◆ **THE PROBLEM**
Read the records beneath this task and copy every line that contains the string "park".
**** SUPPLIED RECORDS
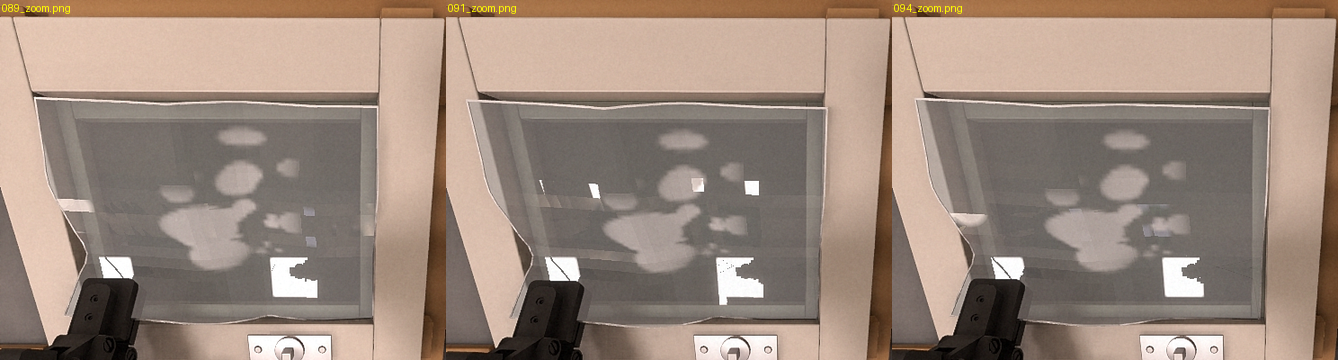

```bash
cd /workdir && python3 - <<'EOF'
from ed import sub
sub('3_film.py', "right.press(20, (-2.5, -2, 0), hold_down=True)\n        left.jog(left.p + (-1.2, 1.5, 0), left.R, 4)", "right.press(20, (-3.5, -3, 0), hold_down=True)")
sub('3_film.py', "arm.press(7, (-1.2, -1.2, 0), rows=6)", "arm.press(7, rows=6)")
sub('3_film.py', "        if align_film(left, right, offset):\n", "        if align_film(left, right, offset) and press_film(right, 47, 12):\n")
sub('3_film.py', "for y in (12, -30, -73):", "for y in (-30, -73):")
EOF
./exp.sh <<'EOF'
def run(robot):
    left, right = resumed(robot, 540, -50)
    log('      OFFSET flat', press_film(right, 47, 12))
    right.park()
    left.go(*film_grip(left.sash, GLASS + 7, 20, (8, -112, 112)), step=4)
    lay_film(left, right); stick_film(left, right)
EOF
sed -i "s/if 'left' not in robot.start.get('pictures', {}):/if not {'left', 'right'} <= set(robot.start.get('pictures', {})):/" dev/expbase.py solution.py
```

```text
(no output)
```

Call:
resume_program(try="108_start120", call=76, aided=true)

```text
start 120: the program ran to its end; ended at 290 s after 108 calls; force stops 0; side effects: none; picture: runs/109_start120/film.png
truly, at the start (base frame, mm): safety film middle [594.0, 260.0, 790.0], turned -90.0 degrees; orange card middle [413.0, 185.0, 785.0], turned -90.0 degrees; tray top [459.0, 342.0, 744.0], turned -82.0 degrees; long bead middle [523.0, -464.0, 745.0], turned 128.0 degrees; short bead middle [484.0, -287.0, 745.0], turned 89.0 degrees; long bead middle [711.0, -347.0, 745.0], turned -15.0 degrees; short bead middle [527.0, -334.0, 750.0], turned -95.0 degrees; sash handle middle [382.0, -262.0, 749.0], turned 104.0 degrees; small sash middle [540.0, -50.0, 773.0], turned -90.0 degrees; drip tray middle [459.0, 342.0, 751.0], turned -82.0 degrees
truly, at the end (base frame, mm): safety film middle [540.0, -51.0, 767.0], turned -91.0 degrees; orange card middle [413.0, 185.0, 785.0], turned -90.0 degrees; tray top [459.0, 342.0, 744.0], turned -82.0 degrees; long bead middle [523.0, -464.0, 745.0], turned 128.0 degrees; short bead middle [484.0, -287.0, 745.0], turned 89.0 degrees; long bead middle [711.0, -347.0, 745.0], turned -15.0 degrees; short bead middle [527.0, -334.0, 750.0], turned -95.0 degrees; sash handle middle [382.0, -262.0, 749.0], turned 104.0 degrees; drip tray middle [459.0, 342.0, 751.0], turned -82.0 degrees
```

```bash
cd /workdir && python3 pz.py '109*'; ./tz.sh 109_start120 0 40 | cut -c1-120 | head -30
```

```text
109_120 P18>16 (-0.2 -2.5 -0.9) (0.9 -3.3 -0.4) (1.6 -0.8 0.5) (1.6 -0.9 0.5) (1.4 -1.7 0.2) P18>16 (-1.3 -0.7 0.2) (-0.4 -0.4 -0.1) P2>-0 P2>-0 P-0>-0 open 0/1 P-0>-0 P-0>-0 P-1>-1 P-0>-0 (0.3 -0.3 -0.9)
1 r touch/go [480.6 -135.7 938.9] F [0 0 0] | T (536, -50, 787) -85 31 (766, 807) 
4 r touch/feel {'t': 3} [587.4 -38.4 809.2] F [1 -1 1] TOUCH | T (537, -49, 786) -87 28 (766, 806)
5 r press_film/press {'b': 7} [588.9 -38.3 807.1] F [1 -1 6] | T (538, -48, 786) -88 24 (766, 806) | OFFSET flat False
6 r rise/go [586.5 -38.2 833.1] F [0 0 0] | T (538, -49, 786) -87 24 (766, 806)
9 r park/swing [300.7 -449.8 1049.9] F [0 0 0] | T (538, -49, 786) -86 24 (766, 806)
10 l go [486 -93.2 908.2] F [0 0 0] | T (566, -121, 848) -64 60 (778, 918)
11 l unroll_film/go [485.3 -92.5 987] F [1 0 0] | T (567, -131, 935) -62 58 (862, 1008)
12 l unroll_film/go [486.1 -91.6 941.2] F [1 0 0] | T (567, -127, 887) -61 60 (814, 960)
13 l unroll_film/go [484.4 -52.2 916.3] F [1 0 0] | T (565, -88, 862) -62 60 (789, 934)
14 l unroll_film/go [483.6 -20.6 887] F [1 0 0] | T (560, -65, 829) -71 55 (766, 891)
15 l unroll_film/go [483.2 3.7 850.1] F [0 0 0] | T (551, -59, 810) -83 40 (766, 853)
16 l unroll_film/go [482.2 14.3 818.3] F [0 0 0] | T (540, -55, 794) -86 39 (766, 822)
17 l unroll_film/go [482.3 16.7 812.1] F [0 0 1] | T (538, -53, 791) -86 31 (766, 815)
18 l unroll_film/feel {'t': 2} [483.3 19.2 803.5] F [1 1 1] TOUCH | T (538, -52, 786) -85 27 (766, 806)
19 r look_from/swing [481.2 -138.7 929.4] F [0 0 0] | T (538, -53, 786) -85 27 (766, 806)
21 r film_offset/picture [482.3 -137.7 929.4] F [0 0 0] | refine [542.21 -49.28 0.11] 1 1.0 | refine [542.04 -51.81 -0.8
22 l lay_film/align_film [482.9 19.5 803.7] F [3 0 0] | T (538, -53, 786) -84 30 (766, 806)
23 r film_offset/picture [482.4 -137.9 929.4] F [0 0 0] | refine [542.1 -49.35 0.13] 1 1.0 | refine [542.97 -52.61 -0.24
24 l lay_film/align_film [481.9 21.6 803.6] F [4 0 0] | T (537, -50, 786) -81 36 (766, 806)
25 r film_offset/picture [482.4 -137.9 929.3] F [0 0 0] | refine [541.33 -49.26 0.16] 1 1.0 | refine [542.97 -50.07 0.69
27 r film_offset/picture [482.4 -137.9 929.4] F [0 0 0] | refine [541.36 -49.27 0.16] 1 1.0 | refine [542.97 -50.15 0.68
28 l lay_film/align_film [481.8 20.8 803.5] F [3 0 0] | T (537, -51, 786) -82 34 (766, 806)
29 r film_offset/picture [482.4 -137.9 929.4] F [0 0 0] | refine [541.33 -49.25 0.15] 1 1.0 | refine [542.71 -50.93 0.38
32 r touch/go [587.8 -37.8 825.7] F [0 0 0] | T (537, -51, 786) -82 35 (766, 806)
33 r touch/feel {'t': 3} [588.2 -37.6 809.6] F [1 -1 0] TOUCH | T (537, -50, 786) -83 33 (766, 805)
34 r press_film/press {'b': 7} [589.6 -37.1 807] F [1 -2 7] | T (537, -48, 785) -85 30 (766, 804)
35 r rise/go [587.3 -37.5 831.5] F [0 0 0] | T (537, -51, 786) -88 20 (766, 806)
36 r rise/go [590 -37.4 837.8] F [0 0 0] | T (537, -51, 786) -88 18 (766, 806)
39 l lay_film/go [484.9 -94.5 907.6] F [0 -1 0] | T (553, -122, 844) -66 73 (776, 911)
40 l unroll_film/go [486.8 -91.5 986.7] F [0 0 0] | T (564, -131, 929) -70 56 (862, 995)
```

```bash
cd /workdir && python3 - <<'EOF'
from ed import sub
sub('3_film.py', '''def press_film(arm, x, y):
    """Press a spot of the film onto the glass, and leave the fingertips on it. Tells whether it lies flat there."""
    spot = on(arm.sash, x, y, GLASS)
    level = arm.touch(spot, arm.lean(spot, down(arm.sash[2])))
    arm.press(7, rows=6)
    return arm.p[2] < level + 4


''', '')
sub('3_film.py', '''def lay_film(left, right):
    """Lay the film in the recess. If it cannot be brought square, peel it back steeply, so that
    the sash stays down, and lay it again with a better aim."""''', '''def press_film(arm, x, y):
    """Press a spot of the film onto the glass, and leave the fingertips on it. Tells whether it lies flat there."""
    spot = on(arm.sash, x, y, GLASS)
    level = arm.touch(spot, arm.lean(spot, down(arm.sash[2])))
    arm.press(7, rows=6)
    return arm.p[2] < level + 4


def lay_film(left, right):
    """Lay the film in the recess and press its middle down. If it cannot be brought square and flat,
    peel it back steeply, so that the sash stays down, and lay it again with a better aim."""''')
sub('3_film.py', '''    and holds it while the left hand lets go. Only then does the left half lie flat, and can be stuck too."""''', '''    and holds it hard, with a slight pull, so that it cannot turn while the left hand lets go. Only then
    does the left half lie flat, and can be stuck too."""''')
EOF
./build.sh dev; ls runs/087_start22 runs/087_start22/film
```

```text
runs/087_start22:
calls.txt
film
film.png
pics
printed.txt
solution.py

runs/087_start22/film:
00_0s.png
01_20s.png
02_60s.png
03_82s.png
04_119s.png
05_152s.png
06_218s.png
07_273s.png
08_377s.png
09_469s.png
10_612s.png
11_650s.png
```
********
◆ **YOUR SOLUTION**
    right.park()
9 r park/swing [300.7 -449.8 1049.9] F [0 0 0] | T (538, -49, 786) -86 24 (766, 806)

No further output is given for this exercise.